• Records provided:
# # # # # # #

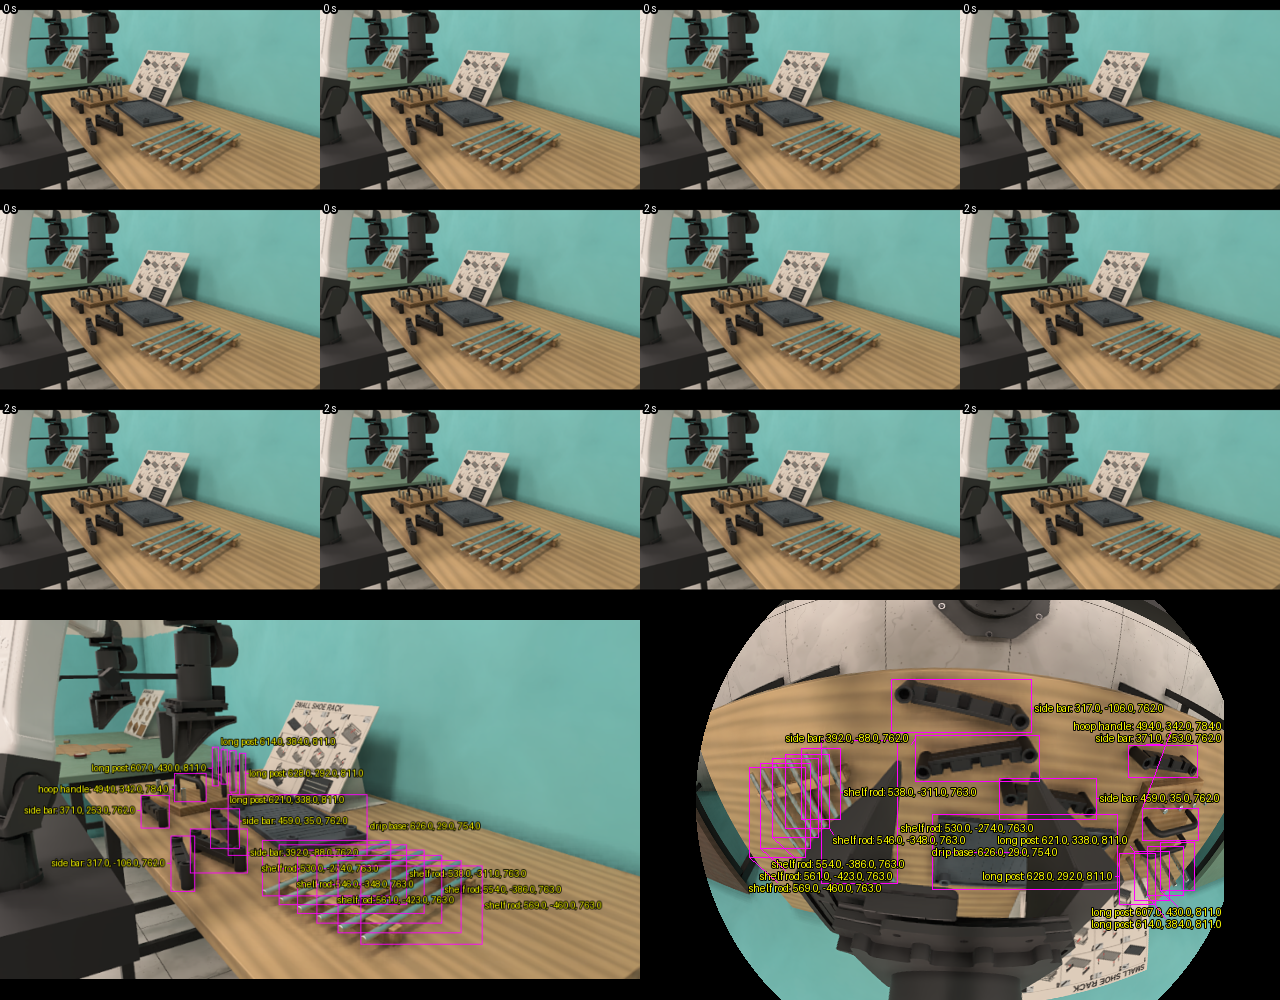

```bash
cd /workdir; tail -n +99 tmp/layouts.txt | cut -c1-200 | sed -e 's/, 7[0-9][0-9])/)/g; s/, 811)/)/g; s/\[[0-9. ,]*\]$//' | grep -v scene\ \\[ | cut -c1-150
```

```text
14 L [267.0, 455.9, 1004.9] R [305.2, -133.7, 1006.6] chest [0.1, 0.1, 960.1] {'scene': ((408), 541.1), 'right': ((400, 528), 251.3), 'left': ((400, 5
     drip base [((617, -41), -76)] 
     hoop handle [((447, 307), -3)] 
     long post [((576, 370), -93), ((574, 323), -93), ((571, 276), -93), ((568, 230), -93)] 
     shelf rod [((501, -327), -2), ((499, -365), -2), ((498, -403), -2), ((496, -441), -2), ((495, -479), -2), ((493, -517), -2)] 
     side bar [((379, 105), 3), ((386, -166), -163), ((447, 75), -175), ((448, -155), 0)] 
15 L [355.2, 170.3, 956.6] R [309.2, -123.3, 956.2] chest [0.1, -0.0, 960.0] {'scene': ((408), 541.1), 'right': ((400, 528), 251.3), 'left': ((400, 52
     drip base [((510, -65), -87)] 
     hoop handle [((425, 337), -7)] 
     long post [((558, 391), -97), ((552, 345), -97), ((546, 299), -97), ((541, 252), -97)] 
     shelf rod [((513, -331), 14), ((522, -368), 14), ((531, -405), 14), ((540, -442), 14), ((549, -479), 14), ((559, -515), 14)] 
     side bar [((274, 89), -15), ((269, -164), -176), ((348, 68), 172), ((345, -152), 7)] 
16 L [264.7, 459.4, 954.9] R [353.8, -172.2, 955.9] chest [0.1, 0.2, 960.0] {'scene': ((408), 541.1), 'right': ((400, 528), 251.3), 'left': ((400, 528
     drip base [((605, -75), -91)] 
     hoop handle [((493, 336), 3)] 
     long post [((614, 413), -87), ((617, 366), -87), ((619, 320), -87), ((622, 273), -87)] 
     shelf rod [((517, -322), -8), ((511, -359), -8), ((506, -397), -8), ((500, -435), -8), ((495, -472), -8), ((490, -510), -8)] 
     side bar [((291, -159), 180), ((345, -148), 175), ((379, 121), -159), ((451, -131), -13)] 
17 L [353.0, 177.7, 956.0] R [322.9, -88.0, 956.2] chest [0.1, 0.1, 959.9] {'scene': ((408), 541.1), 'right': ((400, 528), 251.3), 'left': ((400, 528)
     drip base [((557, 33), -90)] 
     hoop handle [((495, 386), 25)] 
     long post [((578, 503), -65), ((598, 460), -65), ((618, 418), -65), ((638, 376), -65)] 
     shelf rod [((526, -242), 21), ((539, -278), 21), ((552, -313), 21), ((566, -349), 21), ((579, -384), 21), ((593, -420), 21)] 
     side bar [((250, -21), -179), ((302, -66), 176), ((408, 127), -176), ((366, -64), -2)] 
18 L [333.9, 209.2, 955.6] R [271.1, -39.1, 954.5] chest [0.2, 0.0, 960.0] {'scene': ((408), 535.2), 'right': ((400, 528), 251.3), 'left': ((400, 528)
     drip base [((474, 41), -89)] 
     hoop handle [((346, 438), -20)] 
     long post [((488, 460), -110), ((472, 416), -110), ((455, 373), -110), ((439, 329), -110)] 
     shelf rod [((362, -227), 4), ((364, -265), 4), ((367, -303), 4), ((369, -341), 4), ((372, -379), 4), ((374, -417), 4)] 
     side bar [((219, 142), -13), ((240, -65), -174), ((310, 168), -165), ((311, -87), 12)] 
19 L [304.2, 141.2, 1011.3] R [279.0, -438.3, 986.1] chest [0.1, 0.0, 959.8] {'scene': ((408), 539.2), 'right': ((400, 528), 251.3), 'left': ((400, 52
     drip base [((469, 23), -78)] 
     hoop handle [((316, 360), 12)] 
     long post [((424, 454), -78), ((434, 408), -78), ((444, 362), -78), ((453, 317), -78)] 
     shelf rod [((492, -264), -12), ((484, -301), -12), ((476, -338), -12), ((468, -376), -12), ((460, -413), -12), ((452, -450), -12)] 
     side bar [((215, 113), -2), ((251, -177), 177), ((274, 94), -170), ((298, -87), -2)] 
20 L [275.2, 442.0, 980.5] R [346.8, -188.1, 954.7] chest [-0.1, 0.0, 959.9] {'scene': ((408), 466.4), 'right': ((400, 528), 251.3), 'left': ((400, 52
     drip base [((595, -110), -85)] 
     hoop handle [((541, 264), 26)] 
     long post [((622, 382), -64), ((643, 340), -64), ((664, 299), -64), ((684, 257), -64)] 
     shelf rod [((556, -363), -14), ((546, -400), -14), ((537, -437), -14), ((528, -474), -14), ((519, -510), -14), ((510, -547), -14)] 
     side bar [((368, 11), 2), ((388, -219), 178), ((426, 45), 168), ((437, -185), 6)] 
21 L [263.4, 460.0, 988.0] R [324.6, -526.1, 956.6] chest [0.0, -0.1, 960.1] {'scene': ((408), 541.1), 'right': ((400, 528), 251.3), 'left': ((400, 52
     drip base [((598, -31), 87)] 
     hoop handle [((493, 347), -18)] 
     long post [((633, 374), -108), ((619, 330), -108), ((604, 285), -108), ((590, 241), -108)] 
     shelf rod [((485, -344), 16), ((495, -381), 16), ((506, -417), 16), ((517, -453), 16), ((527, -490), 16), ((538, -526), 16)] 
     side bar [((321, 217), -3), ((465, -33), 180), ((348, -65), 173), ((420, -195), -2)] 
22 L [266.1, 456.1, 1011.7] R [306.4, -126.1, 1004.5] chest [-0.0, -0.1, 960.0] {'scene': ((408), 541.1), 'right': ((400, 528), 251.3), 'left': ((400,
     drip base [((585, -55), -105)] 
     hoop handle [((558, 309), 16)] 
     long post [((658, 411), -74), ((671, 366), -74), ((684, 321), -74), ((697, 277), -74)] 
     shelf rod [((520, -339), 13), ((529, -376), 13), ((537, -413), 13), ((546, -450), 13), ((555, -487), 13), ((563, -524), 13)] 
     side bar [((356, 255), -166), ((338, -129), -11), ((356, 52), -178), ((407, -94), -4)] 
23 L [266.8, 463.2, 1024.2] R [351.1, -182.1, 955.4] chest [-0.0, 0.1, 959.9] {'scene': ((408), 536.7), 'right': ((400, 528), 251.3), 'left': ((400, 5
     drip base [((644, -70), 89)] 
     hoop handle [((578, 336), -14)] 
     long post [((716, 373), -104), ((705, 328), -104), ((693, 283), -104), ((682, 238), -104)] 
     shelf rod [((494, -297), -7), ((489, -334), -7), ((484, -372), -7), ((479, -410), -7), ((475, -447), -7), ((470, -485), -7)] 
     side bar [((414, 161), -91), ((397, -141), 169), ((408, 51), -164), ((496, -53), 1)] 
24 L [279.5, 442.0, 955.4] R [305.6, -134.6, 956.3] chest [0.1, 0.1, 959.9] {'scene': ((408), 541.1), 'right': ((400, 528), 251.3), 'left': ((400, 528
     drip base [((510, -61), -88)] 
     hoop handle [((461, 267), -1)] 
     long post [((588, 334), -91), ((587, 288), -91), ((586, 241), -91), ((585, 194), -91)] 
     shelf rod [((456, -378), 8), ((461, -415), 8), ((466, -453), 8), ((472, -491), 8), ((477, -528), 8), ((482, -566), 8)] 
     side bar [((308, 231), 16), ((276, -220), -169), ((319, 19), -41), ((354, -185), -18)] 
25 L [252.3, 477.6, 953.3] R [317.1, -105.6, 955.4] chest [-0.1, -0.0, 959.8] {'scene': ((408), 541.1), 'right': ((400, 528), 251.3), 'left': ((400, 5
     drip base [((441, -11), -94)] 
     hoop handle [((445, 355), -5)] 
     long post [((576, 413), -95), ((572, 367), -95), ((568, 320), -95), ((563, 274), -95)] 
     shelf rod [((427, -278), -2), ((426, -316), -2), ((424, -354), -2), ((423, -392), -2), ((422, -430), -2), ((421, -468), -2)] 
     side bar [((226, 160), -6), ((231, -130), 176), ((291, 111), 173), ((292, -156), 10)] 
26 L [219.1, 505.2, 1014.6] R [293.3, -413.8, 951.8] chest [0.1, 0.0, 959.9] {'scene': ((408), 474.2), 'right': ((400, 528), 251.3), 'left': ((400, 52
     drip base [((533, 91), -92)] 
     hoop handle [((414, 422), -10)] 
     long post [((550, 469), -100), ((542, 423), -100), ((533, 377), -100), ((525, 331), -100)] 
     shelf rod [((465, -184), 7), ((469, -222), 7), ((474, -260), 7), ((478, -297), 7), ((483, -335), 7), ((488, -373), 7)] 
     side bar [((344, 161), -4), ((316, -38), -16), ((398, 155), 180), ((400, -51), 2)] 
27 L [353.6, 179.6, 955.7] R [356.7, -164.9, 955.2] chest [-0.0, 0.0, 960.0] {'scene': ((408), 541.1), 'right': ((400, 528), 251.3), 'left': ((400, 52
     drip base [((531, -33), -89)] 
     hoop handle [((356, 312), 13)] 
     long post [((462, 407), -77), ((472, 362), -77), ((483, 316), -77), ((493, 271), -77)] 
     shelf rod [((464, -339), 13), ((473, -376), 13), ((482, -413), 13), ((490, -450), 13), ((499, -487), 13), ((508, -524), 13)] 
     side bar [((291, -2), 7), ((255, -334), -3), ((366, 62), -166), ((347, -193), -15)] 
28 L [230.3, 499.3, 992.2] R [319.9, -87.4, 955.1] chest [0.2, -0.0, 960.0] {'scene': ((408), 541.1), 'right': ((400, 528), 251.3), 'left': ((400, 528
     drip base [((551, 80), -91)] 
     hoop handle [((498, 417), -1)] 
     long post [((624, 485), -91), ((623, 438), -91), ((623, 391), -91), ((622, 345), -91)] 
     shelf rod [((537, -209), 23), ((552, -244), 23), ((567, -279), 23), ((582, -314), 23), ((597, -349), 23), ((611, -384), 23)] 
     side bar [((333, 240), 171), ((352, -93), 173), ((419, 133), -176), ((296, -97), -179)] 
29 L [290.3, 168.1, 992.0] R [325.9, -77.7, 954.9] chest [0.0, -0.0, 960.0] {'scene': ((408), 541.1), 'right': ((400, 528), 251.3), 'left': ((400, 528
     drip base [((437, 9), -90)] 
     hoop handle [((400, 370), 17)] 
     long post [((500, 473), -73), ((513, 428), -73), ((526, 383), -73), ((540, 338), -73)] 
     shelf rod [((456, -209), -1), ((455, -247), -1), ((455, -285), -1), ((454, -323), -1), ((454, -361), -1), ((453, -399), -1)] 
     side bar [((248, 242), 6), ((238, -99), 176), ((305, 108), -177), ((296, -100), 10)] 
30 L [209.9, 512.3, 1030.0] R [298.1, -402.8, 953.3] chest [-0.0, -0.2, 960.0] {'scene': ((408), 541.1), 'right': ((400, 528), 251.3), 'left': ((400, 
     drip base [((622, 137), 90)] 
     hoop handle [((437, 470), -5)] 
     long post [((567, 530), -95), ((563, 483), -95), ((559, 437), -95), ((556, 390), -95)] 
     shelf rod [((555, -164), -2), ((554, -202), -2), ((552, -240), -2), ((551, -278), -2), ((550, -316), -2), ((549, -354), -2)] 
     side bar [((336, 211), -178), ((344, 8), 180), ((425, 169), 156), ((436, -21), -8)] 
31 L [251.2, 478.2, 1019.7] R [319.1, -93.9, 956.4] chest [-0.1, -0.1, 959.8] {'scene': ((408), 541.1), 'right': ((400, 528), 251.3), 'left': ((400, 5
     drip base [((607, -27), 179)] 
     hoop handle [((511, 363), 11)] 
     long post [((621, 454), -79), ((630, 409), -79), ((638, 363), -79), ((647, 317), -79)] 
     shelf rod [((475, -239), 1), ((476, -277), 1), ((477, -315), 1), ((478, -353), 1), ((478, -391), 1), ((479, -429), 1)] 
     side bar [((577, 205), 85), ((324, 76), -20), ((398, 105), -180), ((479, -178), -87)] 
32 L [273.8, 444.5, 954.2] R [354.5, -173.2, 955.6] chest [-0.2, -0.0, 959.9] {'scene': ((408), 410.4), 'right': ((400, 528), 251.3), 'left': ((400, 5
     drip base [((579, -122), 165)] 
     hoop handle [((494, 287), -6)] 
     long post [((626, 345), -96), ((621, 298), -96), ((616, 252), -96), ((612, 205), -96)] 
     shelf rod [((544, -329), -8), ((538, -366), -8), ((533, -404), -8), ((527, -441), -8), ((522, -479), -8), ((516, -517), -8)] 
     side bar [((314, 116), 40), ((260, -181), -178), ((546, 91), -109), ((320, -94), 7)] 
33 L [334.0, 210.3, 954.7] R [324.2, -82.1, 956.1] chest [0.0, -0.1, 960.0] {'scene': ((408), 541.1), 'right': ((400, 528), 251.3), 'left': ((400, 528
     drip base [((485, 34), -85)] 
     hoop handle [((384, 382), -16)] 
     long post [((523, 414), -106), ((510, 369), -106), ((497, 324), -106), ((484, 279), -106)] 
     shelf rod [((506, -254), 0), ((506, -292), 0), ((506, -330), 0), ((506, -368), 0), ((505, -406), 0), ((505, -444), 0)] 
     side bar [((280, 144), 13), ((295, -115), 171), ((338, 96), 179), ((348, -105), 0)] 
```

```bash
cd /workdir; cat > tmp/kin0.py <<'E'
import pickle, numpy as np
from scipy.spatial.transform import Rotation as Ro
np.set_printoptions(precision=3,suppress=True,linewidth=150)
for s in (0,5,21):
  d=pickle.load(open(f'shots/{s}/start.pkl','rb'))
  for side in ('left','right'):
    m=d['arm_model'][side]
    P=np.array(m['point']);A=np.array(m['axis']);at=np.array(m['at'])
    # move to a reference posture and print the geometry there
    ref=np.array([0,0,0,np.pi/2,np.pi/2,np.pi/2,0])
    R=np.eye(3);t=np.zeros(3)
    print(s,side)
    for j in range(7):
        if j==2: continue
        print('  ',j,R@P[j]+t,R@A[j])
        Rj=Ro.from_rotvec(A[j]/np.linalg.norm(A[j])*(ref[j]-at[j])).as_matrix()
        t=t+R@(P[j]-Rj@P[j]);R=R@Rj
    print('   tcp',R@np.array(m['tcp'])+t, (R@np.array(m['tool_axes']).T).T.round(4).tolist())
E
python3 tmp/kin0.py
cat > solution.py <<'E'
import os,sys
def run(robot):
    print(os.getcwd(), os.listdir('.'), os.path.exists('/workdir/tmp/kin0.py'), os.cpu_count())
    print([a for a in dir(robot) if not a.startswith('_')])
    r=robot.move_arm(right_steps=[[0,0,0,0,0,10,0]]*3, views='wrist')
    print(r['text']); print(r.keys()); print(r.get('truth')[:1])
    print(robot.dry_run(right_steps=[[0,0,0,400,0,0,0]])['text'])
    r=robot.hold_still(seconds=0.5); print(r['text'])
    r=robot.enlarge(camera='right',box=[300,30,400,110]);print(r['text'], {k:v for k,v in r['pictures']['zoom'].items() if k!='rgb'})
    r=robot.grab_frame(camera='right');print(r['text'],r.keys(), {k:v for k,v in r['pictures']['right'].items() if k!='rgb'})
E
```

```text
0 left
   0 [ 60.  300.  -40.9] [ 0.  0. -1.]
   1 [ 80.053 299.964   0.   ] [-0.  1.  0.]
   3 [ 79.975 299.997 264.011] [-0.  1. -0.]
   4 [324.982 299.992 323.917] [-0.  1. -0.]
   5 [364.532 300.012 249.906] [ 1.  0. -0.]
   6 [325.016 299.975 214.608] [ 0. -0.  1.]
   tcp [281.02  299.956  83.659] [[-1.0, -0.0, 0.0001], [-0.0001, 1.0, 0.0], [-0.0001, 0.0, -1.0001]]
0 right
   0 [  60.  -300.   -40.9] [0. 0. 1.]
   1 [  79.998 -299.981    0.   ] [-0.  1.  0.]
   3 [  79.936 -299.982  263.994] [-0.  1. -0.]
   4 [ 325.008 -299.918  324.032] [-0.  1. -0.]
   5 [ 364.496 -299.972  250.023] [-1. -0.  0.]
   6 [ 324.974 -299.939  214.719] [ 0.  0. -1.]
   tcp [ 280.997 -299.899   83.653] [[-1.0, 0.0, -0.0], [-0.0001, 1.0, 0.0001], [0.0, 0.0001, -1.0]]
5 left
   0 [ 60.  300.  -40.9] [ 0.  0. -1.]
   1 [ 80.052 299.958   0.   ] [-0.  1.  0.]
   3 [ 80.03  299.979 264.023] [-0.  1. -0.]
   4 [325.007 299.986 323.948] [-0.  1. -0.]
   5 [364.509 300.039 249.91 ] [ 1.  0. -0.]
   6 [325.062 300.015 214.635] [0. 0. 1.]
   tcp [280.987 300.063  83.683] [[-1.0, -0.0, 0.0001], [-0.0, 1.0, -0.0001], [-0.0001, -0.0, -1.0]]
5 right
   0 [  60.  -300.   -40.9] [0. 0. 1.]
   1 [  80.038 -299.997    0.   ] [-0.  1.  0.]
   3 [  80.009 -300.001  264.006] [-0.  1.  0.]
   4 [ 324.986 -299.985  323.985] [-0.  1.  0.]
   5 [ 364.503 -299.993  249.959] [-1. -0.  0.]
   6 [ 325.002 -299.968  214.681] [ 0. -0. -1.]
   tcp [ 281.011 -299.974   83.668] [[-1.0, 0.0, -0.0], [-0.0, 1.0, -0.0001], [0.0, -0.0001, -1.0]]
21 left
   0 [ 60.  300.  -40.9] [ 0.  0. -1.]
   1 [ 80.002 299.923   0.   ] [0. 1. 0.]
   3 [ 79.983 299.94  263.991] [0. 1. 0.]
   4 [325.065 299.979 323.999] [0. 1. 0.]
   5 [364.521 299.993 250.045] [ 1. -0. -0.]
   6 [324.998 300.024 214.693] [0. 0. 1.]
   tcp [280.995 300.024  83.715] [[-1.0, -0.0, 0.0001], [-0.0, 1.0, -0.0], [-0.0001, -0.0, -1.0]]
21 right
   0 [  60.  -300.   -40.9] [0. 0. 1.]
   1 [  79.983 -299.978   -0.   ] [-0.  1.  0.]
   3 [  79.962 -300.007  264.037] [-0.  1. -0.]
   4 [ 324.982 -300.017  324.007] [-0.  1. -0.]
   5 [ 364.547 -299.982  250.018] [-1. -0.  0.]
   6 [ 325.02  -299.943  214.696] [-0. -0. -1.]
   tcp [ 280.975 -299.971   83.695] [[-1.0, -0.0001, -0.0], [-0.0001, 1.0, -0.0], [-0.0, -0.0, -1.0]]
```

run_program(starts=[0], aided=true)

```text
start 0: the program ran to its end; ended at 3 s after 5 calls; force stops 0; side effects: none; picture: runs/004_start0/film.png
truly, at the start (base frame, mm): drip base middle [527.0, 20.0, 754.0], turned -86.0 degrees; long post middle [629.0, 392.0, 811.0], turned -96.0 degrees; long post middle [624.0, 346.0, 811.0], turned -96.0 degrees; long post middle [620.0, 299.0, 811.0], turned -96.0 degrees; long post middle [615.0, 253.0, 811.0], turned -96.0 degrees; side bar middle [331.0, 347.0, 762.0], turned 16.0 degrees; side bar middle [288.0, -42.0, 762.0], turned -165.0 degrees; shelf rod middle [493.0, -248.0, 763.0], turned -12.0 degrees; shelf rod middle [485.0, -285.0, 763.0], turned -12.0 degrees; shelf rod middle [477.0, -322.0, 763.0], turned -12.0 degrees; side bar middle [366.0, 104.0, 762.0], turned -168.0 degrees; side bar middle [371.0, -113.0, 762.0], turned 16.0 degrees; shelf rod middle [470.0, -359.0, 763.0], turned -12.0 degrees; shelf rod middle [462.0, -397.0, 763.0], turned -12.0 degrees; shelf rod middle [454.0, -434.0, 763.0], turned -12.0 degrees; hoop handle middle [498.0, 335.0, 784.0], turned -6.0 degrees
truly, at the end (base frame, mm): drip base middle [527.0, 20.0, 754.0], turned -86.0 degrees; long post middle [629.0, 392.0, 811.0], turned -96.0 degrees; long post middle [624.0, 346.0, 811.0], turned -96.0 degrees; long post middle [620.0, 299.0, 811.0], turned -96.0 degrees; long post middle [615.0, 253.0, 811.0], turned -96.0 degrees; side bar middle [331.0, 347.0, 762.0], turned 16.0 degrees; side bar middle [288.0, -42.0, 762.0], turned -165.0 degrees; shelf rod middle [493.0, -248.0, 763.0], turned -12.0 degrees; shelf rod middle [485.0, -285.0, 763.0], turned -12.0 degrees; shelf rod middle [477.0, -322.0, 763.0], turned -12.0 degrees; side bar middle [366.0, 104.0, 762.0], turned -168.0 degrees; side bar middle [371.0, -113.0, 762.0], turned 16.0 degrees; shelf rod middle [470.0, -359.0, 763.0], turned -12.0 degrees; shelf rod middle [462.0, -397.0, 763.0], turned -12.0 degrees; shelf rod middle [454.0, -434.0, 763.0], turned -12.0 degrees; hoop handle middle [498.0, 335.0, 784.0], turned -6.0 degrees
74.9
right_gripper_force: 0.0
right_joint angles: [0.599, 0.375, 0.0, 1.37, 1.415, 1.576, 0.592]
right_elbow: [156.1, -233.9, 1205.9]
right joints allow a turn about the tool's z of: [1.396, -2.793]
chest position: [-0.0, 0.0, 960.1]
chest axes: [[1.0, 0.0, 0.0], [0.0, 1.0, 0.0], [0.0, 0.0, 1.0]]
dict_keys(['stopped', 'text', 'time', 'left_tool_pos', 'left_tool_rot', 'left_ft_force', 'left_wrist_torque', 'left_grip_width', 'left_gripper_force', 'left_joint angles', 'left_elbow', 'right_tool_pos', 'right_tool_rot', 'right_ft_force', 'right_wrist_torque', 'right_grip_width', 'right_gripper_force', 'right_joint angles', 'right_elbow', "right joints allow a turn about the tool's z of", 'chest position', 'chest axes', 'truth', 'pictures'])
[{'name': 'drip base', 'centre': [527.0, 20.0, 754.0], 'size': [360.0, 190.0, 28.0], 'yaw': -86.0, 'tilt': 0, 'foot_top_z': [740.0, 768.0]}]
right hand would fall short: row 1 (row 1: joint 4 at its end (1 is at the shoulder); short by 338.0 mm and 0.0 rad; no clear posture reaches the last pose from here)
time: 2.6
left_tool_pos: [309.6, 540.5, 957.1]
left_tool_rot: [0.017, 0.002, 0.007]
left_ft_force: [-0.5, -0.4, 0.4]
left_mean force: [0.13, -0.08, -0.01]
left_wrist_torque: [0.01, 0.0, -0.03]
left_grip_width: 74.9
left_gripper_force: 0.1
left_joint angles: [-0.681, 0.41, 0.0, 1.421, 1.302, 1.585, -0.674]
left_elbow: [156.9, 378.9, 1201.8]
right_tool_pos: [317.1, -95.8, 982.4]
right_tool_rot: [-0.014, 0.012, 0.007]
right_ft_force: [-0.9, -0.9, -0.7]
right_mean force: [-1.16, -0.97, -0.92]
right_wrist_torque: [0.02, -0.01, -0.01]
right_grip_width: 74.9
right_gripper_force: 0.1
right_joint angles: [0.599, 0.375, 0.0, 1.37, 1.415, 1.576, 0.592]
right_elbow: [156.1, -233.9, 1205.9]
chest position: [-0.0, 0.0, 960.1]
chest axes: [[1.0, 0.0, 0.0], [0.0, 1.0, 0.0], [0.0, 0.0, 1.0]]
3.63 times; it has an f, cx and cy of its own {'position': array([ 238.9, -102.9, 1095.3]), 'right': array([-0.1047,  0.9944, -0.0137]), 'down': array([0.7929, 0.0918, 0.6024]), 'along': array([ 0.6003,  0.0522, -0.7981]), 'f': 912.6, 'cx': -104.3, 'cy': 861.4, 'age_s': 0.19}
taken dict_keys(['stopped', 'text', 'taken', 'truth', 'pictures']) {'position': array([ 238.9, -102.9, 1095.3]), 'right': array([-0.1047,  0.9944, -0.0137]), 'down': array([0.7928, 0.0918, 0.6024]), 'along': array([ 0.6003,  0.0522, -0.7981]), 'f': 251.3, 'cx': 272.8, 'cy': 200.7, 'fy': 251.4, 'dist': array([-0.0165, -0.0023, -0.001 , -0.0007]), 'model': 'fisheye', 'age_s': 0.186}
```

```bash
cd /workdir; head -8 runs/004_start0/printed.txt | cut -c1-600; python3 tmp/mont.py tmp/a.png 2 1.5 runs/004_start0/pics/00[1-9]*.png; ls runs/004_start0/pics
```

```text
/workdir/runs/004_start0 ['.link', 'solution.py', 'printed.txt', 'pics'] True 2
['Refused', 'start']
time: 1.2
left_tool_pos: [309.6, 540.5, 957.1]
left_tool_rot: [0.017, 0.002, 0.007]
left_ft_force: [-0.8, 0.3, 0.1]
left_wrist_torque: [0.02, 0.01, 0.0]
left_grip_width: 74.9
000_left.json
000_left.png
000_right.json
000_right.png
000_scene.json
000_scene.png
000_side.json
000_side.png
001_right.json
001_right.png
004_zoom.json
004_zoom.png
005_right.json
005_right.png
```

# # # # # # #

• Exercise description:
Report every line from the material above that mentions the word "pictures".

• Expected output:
    r=robot.enlarge(camera='right',box=[300,30,400,110]);print(r['text'], {k:v for k,v in r['pictures']['zoom'].items() if k!='rgb'})
    r=robot.grab_frame(camera='right');print(r['text'],r.keys(), {k:v for k,v in r['pictures']['right'].items() if k!='rgb'})
dict_keys(['stopped', 'text', 'time', 'left_tool_pos', 'left_tool_rot', 'left_ft_force', 'left_wrist_torque', 'left_grip_width', 'left_gripper_force', 'left_joint angles', 'left_elbow', 'right_tool_pos', 'right_tool_rot', 'right_ft_force', 'right_wrist_torque', 'right_grip_width', 'right_gripper_force', 'right_joint angles', 'right_elbow', "right joints allow a turn about the tool's z of", 'chest position', 'chest axes', 'truth', 'pictures'])
taken dict_keys(['stopped', 'text', 'taken', 'truth', 'pictures']) {'position': array([ 238.9, -102.9, 1095.3]), 'right': array([-0.1047,  0.9944, -0.0137]), 'down': array([0.7928, 0.0918, 0.6024]), 'along': array([ 0.6003,  0.0522, -0.7981]), 'f': 251.3, 'cx': 272.8, 'cy': 200.7, 'fy': 251.4, 'dist': array([-0.0165, -0.0023, -0.001 , -0.0007]), 'model': 'fisheye', 'age_s': 0.186}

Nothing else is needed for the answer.